Mahmud Kubbeyş gibi başka isimlerse bu tespite şiddetle karşı çıkıyorlar. “Bu türden ifadeler”e yer olmadığını söylüyorlar. Buna göre, “bizim hukuk dairesi içerisinde çalışma yürütmemiz gerek. Yargının işlemesine mani olan bir şey yok.” Hukuka yüklenen bu hayalî itibara totem misali teslim olmak, hiç de olağan bir durum değil.
İdam cezasının ilânı birkaç ülkede gösteriler yapılmasına neden oldu. İslamî Hareket’in kuzey kolunun binlerce Arap takipçisi Kafr Sana Köyü’nde Cumartesi günü gösteri düzenledi. Şeyh Raid Salah, Mısır cumhurbaşkanını “Gazze Şeridi’ne karşı kuşatmayı güçlendirme noktasında, İsrail ve Amerikan işgal güçleri gibi hareket etmek”le suçladı. (Jerusalem Post, 23 Mayıs).
Muhtelif STK’lar Türkiye’de gösteriler düzenlediler. Türk Hizbullah’ının uzantısı kabul edilen İslamcı Hüda-Par üyeleri ve diğer gösterilerin sonunda yirmi kişi gözaltına alındı (AFP, 23 Mayıs). On birinin Kürdlerin çoğunluğu teşkil ettiği güneydoğu şehri Diyarbakır’daki çatışmalarda yaralandığı ifade edildi. Türk Cumhurbaşkanı Tayyip Erdoğan bile “Mısır’ın gerisin geri antik Mısır’a dönüştüğünü” söyledi.
Paris’te Place de la Republique’te yapılan gösteride kitle “Adalet İstiyoruz” ve “Sessizlik Öldürür” gibi sloganlar attı. Sudan’ın başkenti Hartum’da yapılan gösteride de benzer duygular hâkimdi.
Tüm bunların Mursi’ye faydası yok. O hâlâ Baş Müftü’nün elinde olan idam cezasının onaylanmasını bekliyor. Her ne kadar ufak bir ihtimal olsa da hâlâ temyiz imkânı mevcut.

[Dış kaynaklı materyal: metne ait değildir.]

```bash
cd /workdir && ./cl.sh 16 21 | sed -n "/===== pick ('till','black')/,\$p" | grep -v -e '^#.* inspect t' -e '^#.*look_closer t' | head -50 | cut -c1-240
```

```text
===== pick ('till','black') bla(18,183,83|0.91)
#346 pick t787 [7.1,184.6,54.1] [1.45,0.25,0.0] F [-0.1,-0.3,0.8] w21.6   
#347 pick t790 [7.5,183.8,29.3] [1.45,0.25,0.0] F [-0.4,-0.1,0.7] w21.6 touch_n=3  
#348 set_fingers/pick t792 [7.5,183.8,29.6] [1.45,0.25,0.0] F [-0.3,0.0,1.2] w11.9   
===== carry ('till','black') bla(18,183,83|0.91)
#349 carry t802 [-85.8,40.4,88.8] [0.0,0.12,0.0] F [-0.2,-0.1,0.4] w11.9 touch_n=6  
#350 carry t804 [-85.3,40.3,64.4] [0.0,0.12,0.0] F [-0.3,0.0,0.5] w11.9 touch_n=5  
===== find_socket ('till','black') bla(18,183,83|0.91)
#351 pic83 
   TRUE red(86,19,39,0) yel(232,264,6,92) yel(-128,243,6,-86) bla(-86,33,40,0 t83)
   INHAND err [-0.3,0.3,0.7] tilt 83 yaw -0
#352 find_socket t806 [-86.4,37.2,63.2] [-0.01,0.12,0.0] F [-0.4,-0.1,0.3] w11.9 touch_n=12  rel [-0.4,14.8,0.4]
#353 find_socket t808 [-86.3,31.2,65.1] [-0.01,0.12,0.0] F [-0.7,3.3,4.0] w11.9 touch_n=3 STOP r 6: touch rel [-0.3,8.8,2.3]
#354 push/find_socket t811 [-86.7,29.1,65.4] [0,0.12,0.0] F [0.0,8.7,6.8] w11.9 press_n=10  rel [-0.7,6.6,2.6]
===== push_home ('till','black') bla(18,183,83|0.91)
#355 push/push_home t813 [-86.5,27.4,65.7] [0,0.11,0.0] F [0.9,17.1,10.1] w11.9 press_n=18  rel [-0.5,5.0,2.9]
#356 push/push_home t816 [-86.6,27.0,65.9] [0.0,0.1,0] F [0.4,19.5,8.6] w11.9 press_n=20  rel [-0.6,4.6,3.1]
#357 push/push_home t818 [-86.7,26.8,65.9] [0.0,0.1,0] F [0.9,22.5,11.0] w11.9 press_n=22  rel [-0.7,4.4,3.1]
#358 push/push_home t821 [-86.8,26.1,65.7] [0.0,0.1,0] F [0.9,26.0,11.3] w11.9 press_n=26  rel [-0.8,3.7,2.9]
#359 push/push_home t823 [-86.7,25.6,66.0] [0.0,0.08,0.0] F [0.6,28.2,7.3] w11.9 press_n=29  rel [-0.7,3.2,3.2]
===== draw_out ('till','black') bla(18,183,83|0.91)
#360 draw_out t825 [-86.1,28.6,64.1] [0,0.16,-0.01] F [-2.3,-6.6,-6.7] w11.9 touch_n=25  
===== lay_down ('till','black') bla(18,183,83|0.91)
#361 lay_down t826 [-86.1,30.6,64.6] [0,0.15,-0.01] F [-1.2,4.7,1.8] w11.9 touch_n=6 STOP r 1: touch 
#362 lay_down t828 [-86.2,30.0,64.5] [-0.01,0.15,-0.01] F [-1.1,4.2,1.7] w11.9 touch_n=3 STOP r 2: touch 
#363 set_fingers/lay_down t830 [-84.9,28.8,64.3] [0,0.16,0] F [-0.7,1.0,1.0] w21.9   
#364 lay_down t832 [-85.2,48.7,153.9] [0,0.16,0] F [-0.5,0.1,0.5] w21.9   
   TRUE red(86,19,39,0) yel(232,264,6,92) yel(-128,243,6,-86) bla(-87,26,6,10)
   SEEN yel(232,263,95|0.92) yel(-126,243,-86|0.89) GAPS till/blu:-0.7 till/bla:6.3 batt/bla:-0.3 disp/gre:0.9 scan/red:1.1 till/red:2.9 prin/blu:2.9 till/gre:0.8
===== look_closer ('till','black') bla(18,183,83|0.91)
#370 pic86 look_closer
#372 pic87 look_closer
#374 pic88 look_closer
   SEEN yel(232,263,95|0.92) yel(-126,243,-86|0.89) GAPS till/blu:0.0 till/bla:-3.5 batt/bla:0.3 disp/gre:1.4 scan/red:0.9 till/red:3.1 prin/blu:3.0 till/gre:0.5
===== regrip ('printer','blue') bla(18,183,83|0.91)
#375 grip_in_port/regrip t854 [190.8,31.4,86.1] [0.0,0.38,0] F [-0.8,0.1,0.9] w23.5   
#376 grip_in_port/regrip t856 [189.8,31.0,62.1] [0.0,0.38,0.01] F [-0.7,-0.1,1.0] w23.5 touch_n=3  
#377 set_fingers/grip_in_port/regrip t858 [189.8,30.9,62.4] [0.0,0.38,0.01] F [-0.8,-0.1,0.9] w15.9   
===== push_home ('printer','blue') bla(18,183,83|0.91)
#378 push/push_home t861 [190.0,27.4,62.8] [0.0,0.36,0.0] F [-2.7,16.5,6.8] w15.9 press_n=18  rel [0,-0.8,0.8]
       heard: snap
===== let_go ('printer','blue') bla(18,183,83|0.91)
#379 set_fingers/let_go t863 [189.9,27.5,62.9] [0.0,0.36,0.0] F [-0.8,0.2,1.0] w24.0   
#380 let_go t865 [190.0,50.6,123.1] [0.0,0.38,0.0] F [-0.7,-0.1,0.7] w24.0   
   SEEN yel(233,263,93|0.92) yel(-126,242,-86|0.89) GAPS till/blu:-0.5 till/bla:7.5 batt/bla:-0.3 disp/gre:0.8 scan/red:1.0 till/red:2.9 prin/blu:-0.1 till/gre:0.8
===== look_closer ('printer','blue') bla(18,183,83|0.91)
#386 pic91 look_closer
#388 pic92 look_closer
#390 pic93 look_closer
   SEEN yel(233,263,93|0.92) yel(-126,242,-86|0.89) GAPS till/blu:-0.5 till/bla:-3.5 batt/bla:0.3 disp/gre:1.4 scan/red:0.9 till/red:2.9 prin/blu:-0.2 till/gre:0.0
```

İdam cezası, kanlı egemenliğin bir ifadesi olarak her şeyden daha caydırıcı bir silâh. Bu cezayı alanlar, iktidarda olsalar cezanın kullanılmasını isteyecek destekçilerinden uzaklaşacak. Her ilmiğin ucunda “önemli olan tek şey, intikam duygusunun hâkim olduğu orman kanunudur” yazan bir kâğıt asılı.